There Is Power in One More

As we work to put more movement in our lives, we should brand this mantra in our brains: “There is power in ‘just one more’.” Park one more parking place further away, walk one more block, do one more sit-up, just one more push-up, one more lap in the pool. One more time up and down the stairs. Always be thinking, “one more…  just one more.” There is power in one more.

Reminders

We are often sedentary throughout our days without even taking notice. Set the alarm on your phone or your kitchen timer to remind yourself to get up and move more.

Play More to Move More

Kids are such a great example of play. They show us that movement is fun. When we were young, we were let out that classroom door and every child there started running, jumping, playing teether ball, swinging, climbing the monkey bars, playing baseball, volleyball or tag. It was fun! Remember?

Resurrect that feeling. When was the last time you played in the ocean? Go out and buy yourself a Hoola-hoop! Play ping pong, pickleball, golf, and shoot some hoops. Have some fun!

Mix It Up

Walk, dance, stretch, step, bend, push, pull, lift, open, close, sit, stand, balance on one leg, shake your bootie and strut your stuff.

Find Support

Make your movement more social. A daily walk with a friend is so much more fun, and shooting hoops and playing four-square with your grandkids makes for a great day, and a more beautiful brain.

Assessment

Use a Fitbit, your phone or other mechanism to help you measure your additional movements, steps, and successes.

Celebrate Your Wins!

Give yourself credit; every small step gets you closer to your destination!

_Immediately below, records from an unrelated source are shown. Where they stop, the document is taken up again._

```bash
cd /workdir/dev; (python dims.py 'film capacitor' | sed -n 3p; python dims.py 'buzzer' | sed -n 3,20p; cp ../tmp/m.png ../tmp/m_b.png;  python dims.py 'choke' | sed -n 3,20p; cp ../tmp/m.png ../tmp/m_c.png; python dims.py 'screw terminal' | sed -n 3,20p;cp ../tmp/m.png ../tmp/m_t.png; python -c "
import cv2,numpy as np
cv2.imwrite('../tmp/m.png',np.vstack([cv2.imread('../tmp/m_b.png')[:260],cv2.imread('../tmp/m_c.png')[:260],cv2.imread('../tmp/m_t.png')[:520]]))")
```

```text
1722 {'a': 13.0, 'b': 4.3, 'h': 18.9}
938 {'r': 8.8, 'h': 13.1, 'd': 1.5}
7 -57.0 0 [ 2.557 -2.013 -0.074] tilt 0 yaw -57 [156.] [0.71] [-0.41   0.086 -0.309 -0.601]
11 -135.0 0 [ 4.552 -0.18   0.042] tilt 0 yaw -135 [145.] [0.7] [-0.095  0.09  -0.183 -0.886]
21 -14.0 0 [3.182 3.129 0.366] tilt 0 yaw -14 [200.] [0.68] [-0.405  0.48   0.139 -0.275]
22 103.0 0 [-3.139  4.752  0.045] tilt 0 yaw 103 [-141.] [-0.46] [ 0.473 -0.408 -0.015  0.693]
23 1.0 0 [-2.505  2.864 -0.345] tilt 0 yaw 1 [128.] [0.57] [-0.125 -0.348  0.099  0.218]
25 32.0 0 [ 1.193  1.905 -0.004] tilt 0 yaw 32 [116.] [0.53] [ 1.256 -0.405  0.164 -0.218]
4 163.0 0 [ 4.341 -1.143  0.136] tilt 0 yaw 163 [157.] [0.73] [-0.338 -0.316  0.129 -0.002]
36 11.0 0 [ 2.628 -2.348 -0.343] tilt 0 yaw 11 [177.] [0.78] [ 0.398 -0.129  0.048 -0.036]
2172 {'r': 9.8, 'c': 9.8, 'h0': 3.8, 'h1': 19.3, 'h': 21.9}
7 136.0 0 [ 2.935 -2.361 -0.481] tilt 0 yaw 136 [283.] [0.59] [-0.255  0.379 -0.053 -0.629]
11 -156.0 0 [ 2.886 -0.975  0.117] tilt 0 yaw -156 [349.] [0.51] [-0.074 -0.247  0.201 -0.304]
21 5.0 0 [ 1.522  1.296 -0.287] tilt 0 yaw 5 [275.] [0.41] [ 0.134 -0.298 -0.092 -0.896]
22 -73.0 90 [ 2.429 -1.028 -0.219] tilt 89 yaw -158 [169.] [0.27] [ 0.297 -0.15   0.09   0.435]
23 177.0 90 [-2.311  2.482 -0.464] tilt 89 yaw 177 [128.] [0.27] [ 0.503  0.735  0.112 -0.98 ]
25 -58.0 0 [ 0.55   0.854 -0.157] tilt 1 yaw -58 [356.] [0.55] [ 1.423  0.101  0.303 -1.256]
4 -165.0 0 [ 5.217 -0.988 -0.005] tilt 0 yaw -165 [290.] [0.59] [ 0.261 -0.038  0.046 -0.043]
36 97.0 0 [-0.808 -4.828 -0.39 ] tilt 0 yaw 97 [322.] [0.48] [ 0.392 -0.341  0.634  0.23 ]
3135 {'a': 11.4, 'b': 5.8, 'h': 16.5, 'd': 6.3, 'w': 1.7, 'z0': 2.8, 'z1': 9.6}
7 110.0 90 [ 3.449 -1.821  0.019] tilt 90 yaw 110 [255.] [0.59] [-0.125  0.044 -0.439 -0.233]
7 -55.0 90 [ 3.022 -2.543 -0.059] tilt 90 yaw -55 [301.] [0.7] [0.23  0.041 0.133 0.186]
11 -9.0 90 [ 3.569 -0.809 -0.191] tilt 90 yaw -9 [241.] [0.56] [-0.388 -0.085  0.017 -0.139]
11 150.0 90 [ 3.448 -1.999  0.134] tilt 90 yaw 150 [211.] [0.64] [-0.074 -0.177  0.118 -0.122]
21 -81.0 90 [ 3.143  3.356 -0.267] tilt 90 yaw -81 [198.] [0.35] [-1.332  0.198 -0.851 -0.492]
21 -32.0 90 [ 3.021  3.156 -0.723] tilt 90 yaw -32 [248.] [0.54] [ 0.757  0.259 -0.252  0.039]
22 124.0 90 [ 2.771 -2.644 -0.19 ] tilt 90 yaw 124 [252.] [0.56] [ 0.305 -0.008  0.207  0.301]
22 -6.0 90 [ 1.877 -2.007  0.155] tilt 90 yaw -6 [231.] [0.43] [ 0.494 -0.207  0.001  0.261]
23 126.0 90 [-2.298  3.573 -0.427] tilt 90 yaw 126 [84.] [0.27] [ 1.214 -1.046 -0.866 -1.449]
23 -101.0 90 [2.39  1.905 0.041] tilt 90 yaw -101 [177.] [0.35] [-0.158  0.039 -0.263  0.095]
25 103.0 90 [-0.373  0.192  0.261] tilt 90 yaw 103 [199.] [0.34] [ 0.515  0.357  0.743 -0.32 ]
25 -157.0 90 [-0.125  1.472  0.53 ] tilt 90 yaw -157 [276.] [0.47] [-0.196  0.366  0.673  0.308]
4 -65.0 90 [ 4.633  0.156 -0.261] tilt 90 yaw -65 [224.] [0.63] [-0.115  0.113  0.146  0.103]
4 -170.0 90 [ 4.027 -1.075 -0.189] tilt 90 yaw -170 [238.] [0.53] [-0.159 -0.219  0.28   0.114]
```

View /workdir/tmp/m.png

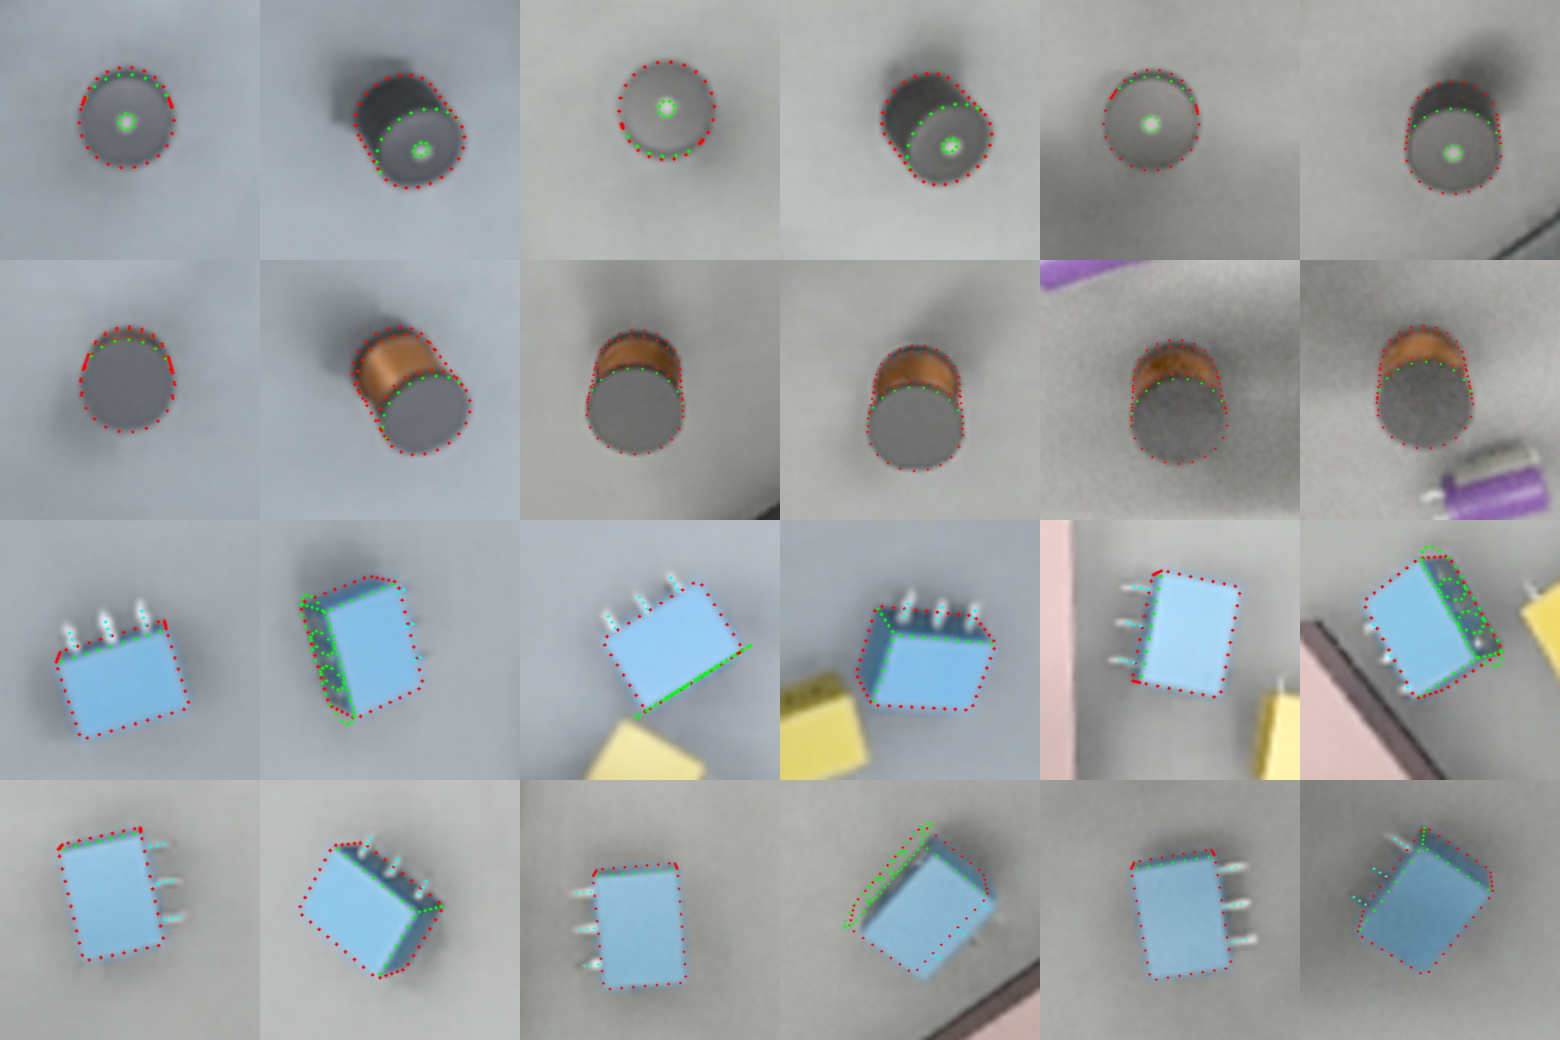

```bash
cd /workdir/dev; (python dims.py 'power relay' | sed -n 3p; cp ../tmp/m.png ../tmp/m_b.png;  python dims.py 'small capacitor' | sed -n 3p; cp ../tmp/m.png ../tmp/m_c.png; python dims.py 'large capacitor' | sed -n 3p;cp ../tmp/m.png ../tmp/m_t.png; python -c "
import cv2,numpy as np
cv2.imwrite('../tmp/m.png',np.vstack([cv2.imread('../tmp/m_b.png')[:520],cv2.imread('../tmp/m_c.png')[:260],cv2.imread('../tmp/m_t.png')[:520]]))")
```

My friends, let’s come to our SENSES and take care of the basics. Moving More will transform our minds and our brain health. So, let’s move it!

Stand up now and give us a ‘Wonder Woman’ pose!

As always, consult a doctor before making any changes to your exercise and/or movement routine.

Let’s Have a Conversation:

Won’t you share some of your tips and challenges for moving more? Is movement part of your daily life? Do you think you’re ready to switch your mindset from “exercise” to “movement”?